His book, Coined: The Rich Life of Money and How Its History Has Shaped Us, was published on March 10, 2015, and was one of Business Insider's top 15 business books coming out in 2015. It examines how and why money has come to play such a central role in everyday life. Topics such as the neuroscience of money behavior and the archaeology of coinage are also examined from and anthropological and historical perspective.

In March 2015, Coined became a New York Times and Wall Street Journal best seller. The New York Times said of Coined, "If you've been waiting for an economic version of Eat, Pray, Love,' this may be it." The Financial Times called Coined, "An eclectic and sometimes personal inquiry into the roots of finance takes in everything from Galápagos turtles to Apple Pay."

His children's book The Wheels on the Tuk Tuk was published by Simon & Schuster in January 2016. Publishers Weekly described the book as, "a wonderfully accessible introduction to daily life in another place."

Kabir Sehgal wrote a book of poetry with Deepak Chopra, Home: Where Everyone is Welcome, which was published by Grand Central Publishing in August 2017. The book is composed of 34 poems inspired various American immigrants such as Albert Einstein and Madeleine Albright. The book became a Publishers Weekly bestseller.

Sehgal's book Fandango at the Wall was published by Grand Central Publishing in October 2018. It describes the Mexican traditions of fandango and son jarocho music. It comes with a music CD that combines Afro Latin Jazz and son jarocho music. It also details the history of the relationship between the United States and Mexico. The foreword to the book is written by Douglas Brinkley and the afterword is by Andrew Young. The book was nominated for an Audie Award for Best Original work in 2019.

Simon & Schuster published Sehgal's children's book Festival of Colors, which is about Holi, the Indian festival of colors in January 2018. It was named a Favorite Picture Book of the Year by Barnes & Noble and book all young Georgians should read in 2018 by Georgia Center for the Book. Simon & Schuster published Sehgal's children's book Thread of Love, which is about the Indian tradition of raksha bandhan, in October 2018. It was named a Best Children's Book of 2018, according to the Seattle Public Library.

Sehgal co-wrote Legion of Peace: Twenty Paths to Super Happiness with Muhammad Yunus, the Nobel Peace Prize Recipient in 2006, Monica Yunus, and Camille Zamora. Hachette published the book in December 2018.

Sehgal's children's book P is For Poppadoms! was published by Simon and Schuster in November 2019. It is an Indian alphabet book.

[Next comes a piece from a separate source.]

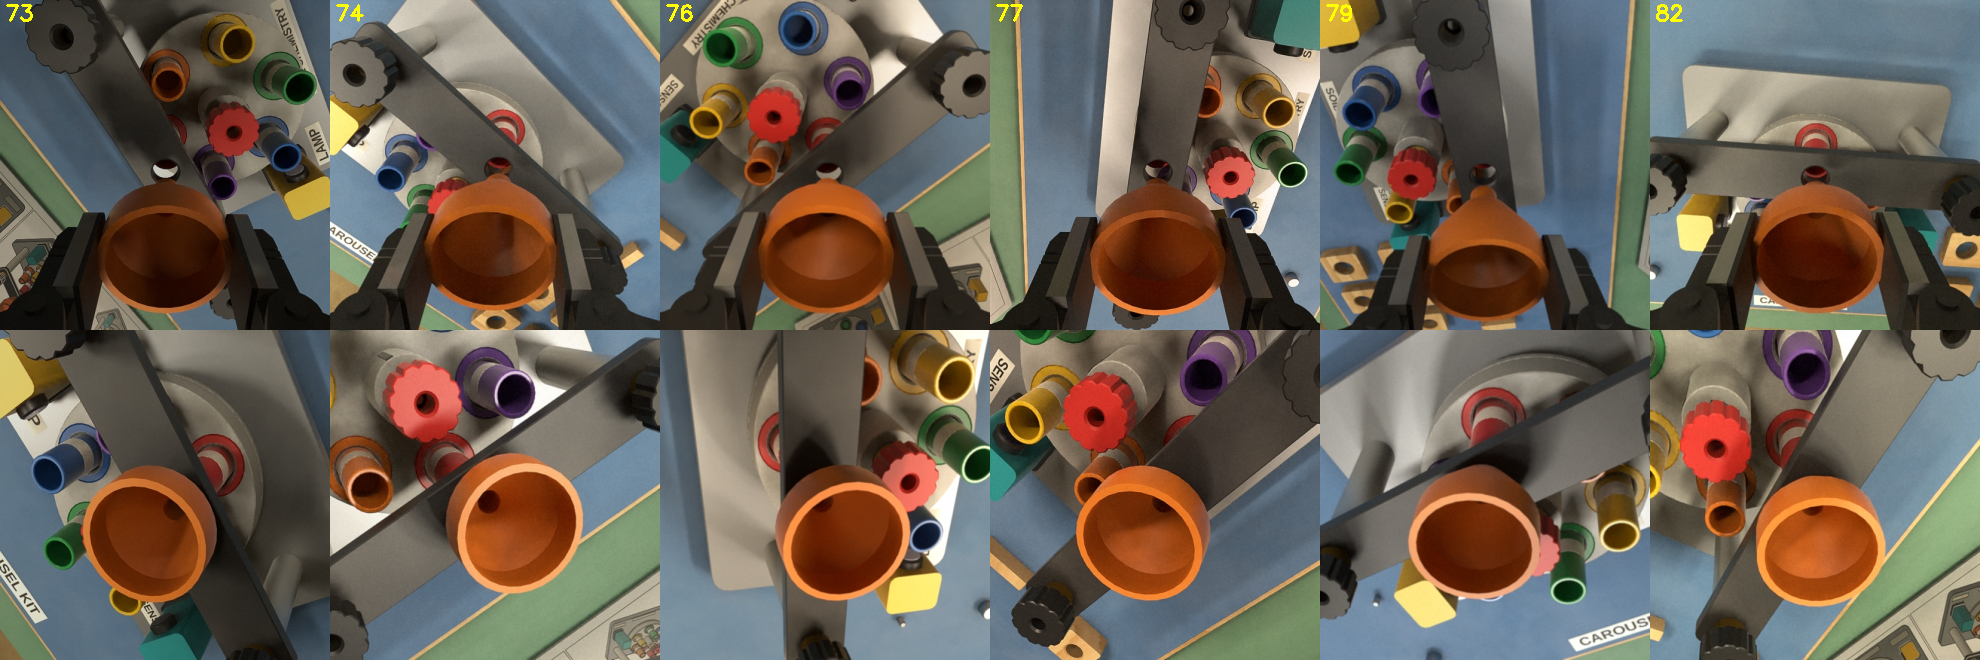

Sehgal, with his father R.K. Sehgal, co-wrote the book Close the Loop: The Life of an American Dream CEO and His Five Lessons for Success, published in May 2020 by Hachette. It is a biography of Sehgal's father talking about his journey as an Indian immigrant, coming to the United States and working his way to become a businessman and government official. It became a Los Angeles Times and San Francisco Chronicle bestseller.

Sehgal co-wrote Carry On: Reflections for a New Generation with John Lewis. The memoir was published in 2021 by Grand Central Publishing, a year after Lewis' death, and became a National Indie Bestseller. The audio book, read by Don Cheadle and produced by Sehgal, won the Grammy Award for Best Spoken Word Album in 2022. It was nominated for an Audie Award for Best Business and Personal Development book.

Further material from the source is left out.